I’m not saying residential REITs will get hammered price wise. I just feel there is a possibility they will underperform the broader indexes. The government’s main goal is to make housing more affordable with this current budget. These REITs benefit largely when housing is not affordable. Why?
Higher prices = higher asset values. Higher rents = higher distributions to shareholders.
That said, there is a fine line here. If construction bottlenecks ease, housing supply and affordability could normalize instead of declining. In this situation, ETFs with more residential weight might quietly gain.
However, I have a feeling the government is going to get aggressive in this regard, and not just settle for average.
Wrapping it up
The 2025 budget is going to spark a lot of debate in political circles. But as investors, we’re playing a different game.
We don’t need to agree with every decision, and we don’t need to love the deficit projections. What matters is understanding where the capital is flowing and positioning ourselves in front of it.
Infrastructure, industrials, utilities, and clean energy all stand to benefit from a multiyear investment cycle. Not instantly, and not without risk, but in a slow, methodical way that often rewards patient shareholders far more than short-term traders.

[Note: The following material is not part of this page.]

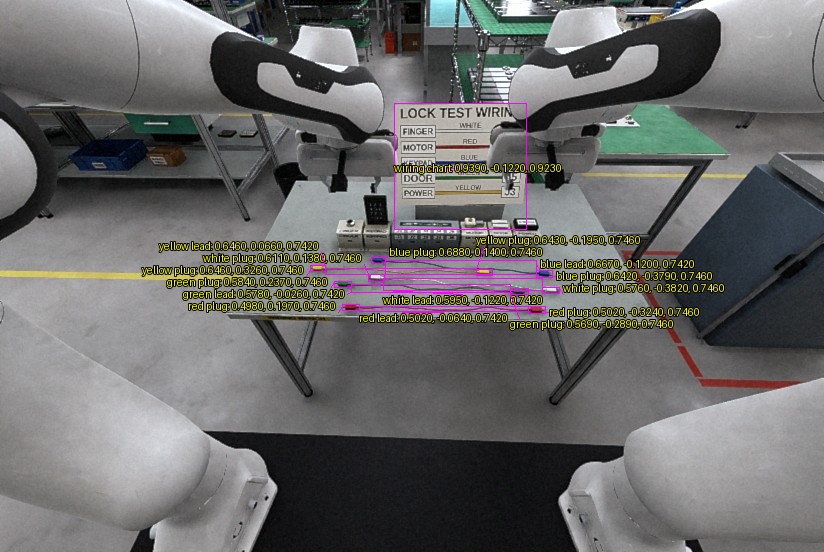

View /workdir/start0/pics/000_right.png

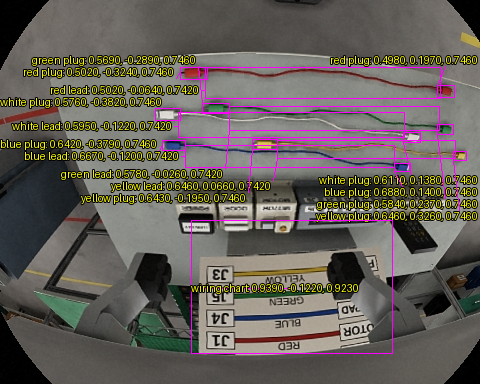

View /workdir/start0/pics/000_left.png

When the federal government targets an entire sector, the ripple effects can last a long time.
ETFs like CIF, ZIN, and ZUT give investors diversified access to the exact businesses that will be asked to build, expand, and modernize Canada over the coming years.
None of them rely on a single contract, a single project, or a single political outcome. They simply participate in the broad trend of rising capital investment. A trend this budget pretty much makes unavoidable.
There will be bumps. Private capital needs to follow public capital. Execution won’t always be smooth. Housing policy may create winners and losers.
But the overarching direction of this budget is clear: Canada is entering a period of heavy industrial and infrastructural investment, and the companies tied to that expansion have tailwinds behind them.